Richly textured, but the link between Eve’s 24-7 sex appeal and the larger message of peaceful coexistence is tenuous,...

This evocative plea for the power of love in the heart of Middle East turmoil, the story of a young American woman of singular charm, shifts uneasily between tragedy and fantasy. As the Intifada rages, Eve Cavell enters Jerusalem, City of Light and Stone, accompanied by the ghost of her grandfather, who died starting the trip she has finished, and moves into the Muslim Quarter. Her raven hair and sensuous form are a siren call to men young and old, Palestinian and Israeli. While dashing Salim, apolitical scion of an old and once-proud Jerusalem family, shares her bed, watching them through the curtains from the street below is Mozes, ex-Hungarian partisan whose one novel, A Time For War, has been a bestseller in Israel for 40 years. Old and alone, he sees in Eve his Muse, who will help him to repudiate his former clamor for war and introduce a new message of love and understanding.
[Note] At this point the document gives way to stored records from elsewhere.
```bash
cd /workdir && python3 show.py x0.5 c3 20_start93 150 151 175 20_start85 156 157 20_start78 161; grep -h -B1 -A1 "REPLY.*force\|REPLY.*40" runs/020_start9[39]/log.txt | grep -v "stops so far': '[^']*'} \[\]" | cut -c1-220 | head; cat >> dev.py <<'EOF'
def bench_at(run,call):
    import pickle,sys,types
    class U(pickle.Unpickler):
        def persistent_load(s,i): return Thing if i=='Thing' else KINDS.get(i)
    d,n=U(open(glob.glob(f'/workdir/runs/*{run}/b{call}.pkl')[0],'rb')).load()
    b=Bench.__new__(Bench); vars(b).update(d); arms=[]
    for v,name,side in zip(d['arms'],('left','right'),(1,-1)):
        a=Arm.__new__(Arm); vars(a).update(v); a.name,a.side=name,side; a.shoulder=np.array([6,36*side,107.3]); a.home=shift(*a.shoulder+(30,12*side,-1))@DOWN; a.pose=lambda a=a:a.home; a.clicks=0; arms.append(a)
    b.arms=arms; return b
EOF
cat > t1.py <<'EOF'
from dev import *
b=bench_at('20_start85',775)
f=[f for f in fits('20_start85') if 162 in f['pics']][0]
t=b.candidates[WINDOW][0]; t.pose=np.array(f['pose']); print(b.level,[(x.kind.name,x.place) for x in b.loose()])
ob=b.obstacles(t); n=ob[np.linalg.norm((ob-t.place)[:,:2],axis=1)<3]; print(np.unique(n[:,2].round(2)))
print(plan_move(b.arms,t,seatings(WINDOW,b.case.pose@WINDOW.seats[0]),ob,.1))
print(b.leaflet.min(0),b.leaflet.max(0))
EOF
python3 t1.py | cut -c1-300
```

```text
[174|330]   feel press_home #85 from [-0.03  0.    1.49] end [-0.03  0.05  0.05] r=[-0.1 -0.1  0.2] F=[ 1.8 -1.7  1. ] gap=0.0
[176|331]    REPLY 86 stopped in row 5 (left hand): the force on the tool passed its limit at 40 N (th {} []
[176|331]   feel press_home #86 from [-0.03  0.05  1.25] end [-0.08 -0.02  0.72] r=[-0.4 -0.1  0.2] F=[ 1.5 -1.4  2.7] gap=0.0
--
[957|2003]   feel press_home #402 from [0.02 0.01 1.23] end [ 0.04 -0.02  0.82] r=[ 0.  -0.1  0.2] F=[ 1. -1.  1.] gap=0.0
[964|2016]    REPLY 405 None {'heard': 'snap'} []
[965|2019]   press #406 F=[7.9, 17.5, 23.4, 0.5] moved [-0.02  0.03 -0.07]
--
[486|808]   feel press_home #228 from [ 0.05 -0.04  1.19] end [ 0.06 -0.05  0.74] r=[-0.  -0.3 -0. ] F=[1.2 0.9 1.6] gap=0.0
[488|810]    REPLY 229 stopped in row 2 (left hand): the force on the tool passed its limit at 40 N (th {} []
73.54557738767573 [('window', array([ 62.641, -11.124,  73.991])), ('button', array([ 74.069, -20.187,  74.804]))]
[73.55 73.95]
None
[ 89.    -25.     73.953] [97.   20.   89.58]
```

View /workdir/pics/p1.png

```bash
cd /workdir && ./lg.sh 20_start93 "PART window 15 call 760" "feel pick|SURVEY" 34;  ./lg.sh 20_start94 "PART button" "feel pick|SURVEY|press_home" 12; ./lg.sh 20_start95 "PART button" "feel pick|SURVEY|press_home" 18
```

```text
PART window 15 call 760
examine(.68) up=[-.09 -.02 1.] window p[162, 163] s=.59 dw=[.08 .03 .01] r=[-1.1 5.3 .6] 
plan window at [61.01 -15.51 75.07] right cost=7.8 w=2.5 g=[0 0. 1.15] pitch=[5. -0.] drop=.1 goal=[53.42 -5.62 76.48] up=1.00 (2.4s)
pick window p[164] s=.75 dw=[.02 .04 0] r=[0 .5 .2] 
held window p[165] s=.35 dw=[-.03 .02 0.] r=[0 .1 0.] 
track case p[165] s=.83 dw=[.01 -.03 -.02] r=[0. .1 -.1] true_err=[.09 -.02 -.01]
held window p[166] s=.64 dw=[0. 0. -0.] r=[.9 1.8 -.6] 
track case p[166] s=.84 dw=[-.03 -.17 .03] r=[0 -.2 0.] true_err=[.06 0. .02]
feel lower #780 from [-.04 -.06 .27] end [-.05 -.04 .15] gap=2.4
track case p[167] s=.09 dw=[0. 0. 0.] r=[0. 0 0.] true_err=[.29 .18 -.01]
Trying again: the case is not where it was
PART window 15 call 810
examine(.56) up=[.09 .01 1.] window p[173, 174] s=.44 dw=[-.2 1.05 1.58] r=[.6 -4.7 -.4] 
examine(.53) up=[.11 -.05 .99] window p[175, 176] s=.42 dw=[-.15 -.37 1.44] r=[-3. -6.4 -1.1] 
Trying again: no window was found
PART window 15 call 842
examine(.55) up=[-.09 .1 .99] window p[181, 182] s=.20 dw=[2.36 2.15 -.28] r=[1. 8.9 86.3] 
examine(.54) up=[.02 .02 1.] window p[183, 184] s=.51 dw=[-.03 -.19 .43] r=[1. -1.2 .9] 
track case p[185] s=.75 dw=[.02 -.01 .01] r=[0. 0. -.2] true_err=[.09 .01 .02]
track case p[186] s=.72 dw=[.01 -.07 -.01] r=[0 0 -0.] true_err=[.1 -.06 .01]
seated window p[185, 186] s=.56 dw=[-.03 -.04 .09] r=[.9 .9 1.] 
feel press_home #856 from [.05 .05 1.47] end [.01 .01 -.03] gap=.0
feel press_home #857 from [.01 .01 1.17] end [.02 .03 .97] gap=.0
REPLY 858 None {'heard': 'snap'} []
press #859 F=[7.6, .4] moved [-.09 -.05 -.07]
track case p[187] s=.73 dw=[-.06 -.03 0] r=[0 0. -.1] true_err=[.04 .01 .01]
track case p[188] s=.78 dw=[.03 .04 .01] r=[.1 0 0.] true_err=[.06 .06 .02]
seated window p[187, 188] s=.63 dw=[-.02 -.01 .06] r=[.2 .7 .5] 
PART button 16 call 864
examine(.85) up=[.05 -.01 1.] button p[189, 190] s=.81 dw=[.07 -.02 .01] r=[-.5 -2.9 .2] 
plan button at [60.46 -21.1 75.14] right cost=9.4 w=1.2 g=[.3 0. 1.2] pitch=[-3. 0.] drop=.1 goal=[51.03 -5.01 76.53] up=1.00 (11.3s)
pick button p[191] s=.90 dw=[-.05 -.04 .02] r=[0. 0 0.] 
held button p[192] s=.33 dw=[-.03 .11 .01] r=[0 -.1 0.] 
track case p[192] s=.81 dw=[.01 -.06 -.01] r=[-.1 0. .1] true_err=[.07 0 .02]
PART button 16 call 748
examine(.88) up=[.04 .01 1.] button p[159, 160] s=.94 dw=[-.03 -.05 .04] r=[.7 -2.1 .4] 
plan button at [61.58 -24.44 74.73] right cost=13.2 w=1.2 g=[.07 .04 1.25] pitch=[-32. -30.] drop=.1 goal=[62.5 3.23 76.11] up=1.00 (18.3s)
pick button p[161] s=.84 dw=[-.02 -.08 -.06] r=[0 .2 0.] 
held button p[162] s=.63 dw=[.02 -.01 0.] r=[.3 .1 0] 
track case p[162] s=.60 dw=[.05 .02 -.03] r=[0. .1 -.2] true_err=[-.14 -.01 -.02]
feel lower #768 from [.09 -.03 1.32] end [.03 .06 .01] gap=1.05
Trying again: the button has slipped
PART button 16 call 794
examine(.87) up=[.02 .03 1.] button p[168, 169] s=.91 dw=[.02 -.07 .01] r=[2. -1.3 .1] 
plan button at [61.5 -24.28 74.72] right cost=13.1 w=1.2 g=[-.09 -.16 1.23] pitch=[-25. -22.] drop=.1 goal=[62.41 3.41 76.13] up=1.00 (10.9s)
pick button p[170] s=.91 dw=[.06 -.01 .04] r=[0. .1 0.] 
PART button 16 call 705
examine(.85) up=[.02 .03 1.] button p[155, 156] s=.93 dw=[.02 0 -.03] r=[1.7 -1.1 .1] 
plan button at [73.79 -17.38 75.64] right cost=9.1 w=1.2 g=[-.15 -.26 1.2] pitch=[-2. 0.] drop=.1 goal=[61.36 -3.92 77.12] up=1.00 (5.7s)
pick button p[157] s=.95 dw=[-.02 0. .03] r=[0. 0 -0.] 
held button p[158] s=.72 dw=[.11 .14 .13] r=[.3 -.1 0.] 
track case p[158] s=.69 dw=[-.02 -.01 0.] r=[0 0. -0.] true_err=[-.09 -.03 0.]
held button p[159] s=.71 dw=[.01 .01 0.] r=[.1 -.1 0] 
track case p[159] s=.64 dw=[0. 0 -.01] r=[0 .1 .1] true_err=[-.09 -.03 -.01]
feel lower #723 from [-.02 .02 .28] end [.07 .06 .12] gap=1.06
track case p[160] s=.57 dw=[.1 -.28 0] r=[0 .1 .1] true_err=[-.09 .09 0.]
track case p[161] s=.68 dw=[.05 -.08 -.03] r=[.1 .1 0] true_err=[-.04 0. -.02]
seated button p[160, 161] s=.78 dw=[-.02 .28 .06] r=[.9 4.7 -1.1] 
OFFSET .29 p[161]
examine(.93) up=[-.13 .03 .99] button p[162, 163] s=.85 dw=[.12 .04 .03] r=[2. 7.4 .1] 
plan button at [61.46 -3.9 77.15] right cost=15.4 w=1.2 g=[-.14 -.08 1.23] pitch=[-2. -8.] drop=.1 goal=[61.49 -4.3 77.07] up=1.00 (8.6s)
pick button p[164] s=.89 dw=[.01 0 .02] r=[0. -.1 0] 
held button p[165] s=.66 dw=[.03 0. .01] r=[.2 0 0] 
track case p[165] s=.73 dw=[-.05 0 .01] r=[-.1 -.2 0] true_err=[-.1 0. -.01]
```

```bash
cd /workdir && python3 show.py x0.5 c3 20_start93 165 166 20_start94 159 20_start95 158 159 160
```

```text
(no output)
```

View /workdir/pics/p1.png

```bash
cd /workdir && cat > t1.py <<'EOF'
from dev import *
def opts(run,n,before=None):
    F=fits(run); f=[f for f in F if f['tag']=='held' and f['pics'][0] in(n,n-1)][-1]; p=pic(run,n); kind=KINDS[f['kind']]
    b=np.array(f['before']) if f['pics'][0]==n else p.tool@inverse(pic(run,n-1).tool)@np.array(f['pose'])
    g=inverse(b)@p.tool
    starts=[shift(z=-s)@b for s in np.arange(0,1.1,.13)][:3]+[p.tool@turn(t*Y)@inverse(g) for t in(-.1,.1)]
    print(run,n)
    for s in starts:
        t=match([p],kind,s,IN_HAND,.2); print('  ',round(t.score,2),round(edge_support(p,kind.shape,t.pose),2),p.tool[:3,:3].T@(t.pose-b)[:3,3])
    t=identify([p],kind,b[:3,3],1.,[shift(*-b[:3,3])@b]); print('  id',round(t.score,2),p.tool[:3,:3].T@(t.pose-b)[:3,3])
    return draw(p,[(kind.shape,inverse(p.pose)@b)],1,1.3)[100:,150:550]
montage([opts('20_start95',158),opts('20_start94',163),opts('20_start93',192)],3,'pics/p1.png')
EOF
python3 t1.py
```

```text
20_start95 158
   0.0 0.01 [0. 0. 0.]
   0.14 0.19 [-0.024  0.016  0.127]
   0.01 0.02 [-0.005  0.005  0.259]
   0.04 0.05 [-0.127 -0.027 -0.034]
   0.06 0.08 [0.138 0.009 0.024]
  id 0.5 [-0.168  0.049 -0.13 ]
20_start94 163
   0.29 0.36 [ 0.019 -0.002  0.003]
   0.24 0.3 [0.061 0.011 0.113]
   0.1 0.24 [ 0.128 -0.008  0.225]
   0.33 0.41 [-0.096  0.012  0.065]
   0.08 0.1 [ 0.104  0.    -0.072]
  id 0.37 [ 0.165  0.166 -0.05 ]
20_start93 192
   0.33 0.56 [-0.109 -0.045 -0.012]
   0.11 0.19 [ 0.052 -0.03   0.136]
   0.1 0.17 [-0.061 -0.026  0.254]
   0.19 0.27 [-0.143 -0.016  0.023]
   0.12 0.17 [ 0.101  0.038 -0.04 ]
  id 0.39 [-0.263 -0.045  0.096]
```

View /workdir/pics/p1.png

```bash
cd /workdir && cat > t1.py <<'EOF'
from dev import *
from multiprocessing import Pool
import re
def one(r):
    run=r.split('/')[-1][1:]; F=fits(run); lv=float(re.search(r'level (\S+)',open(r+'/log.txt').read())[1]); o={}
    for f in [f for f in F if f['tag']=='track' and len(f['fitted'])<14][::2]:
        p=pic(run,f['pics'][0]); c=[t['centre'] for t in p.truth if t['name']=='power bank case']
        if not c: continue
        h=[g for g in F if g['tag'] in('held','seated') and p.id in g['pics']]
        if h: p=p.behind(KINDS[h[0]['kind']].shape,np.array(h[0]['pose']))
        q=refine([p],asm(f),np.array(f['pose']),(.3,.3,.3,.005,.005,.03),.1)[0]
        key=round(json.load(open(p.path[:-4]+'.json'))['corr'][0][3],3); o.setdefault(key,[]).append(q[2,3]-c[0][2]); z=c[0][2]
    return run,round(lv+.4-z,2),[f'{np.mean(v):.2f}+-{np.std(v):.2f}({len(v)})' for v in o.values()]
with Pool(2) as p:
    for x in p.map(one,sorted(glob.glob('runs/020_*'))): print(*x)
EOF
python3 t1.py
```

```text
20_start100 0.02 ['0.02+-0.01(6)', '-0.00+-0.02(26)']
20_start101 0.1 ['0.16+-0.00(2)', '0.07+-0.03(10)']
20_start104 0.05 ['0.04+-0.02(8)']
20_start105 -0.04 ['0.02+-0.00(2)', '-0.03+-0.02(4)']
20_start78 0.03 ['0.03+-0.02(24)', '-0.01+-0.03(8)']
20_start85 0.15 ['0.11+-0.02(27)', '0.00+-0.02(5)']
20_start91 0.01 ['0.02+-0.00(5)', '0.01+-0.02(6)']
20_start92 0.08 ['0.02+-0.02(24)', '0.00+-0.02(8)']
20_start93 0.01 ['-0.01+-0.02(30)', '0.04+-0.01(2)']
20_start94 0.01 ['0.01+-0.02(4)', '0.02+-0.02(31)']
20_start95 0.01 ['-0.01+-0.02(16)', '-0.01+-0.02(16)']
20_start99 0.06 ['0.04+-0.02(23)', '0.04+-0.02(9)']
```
Salim has to flee Jerusalem ahead of the jihad’s disapproval of his form of collaboration, but Eve works her brand of magic on a street preacher, a father and son—the former temporarily leaving his wife for her, the latter trying to save her from Israeli intelligence—and ultimately on Mozes’s son, who comes from Hungary to bury his father, killed at a bus stop by a knife-wielding fanatic.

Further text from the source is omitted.